Next Yahoo CEO must shed assets to better focus company, analysts say
Category: IT, Internet and Network Date: November 19th, 2008Whoever takes embattled Yahoo Inc. CEO Jerry Yang’s place will need to pare the former Web sweetheart’s services to effectively compete in a market where it is under siege from Google Inc. and multiple social media players for online advertising, analysts say.
Yang, who yesterday announced that he will step down as Yahoo’s CEO once a replacement is found, had taken multiple unsuccessful steps in recent months to turn around the flagging Internet pioneer. In May, he fended off Microsoft Corp.’s move to buy Yahoo and then failed to consummate a planned search partnership with Google.
Then, after Google backed away from its proposed deal with Yahoo earlier this month, Yang called on Microsoft CEO Steve Ballmer to restart negotiations to buy the company.
Yang is not perceived as having that kind of “boldness or decisiveness” that a company competing in today’s Web landscape needs, said Andrew Frank, an analyst at Gartner Inc. “[Yang’s departure is] a sign that Yahoo needs to really find leadership that can restore confidence in the company. I don’t think they are so much in danger of immediately going under as they are in facing continued erosion of confidence in the company’s leadership and direction.”
The company’s next CEO must convince the market that Yahoo has a sound plan and the decisive leadership to carry it out, he added.
“Yahoo suffers right now from a somewhat fragmented portfolio of service and innovations,” Frank added. “Rationalizing that portfolio with or without some kind of new partner or merger is going to be very important. Yahoo isn’t getting the synergy that it needs out of this combination of stuff that they have.”
David Card, an analyst at JupiterResearch, now part of Forrester Research Inc., added that the new CEO will need to do an inventory check of Yahoo’s assets. Yahoo is finding its traditional Web portal model under siege from Google while multiple upstart social networking players are cutting into its potential advertising revenue, he added. “Yahoo really has not pulled off an answer to those threats,” he noted.
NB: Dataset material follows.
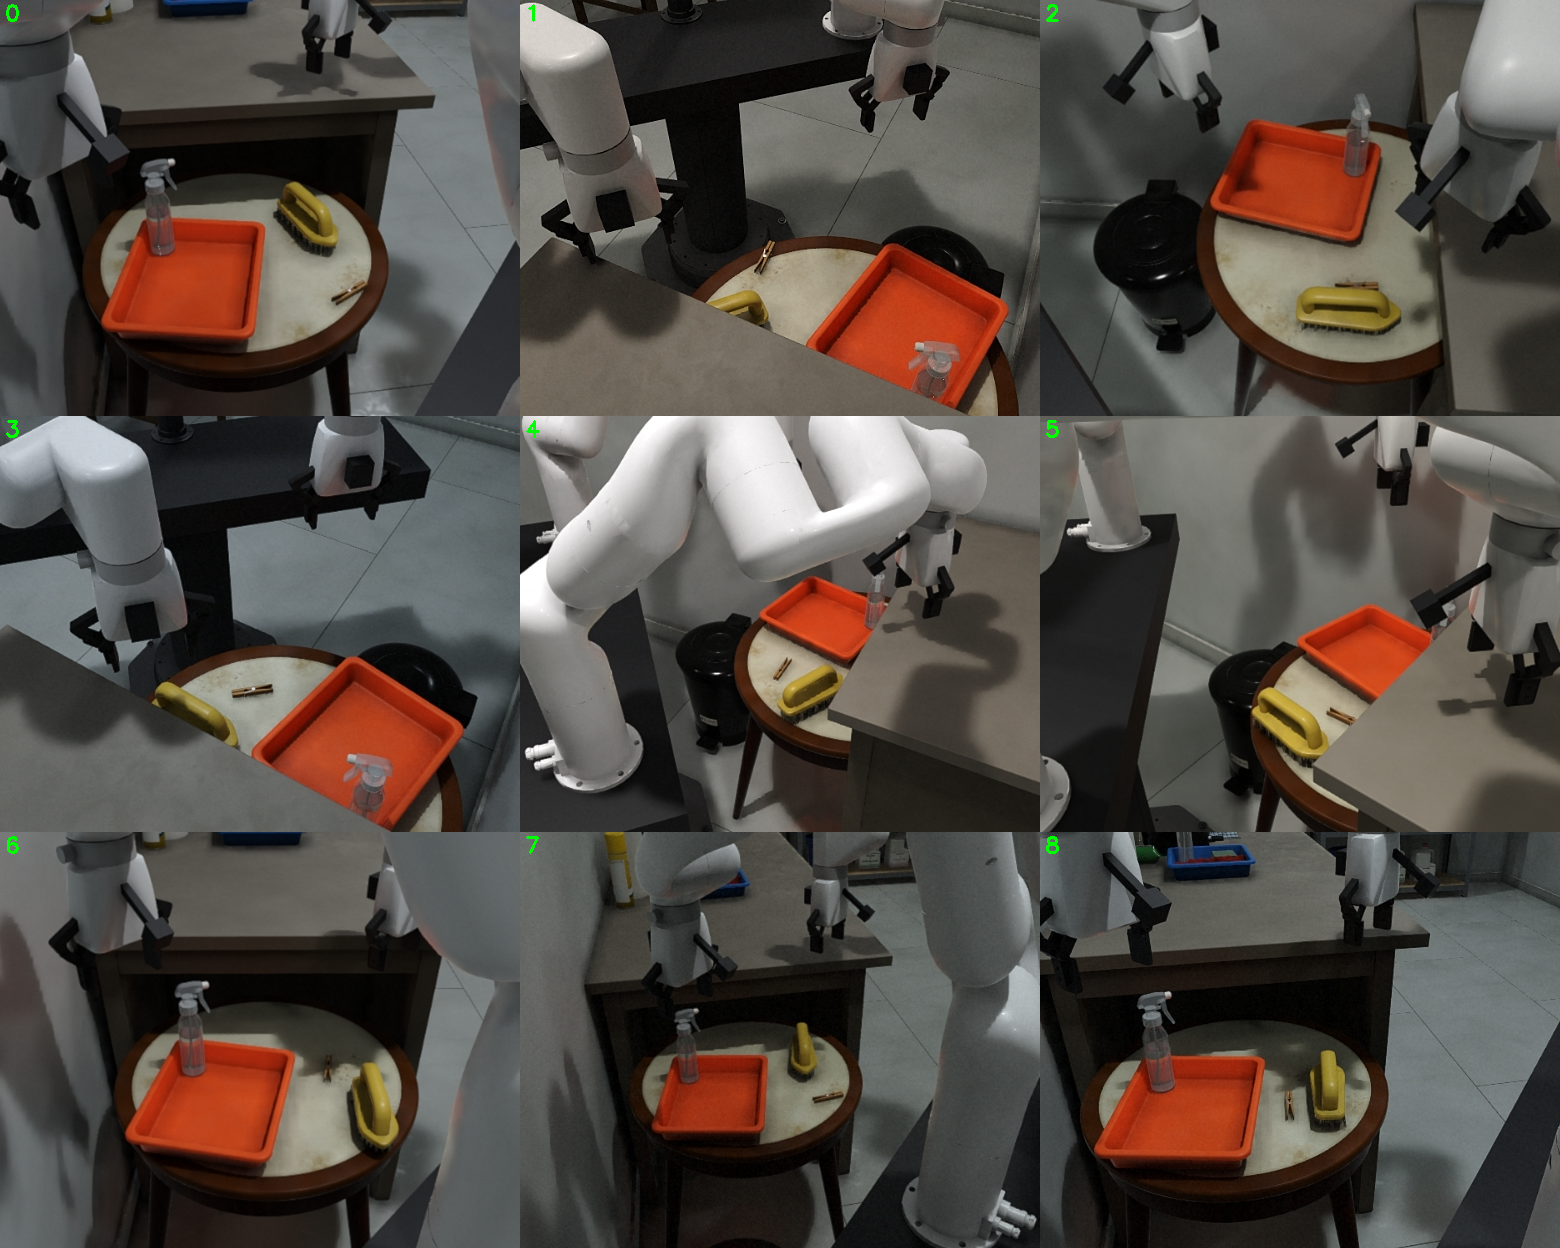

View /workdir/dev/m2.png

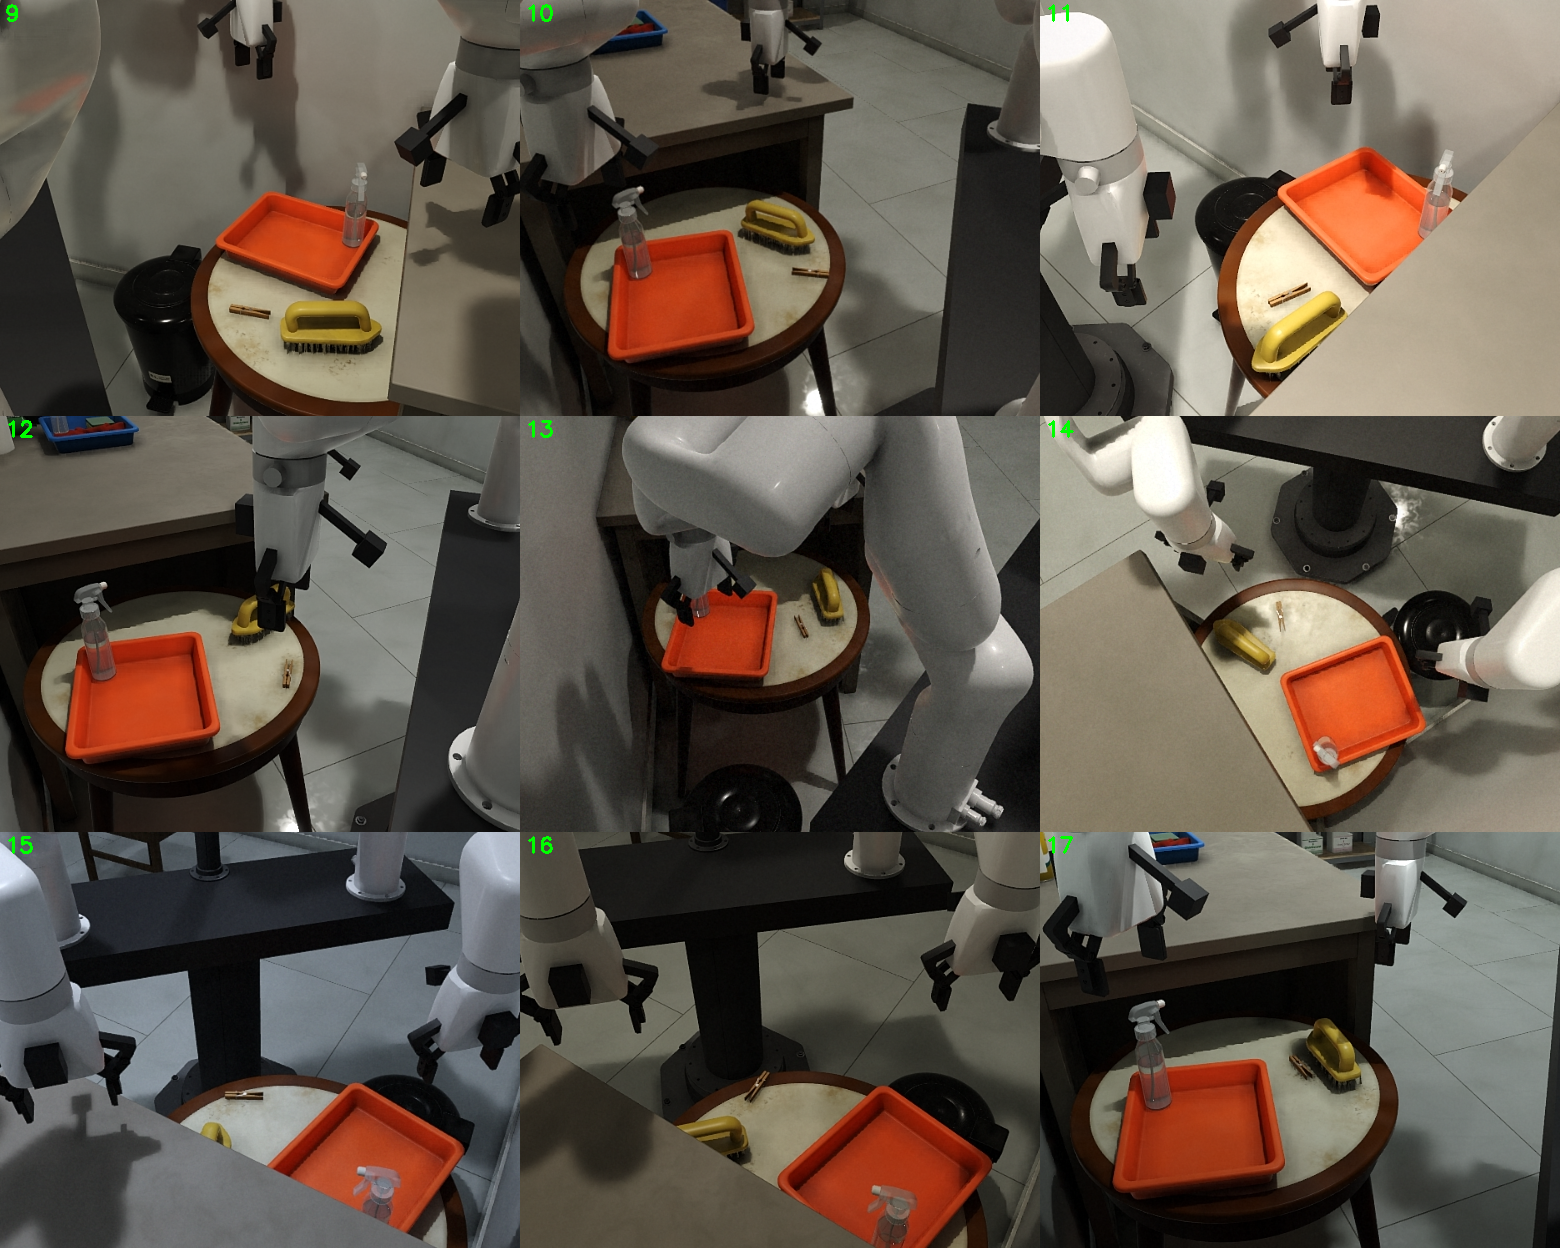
However, Yahoo does have a large, loyal audience base that is increasingly offering up user-generated content that could be used to help its advertisers target the users, Card added. “They have a lot of information about their customer base,” he said. “In theory, you could open those things up to a more socialized approach and/or you can use that information for advertising targeting. It hasn’t been able to convince advertisers that the value is there … to take advantage of that targeting.”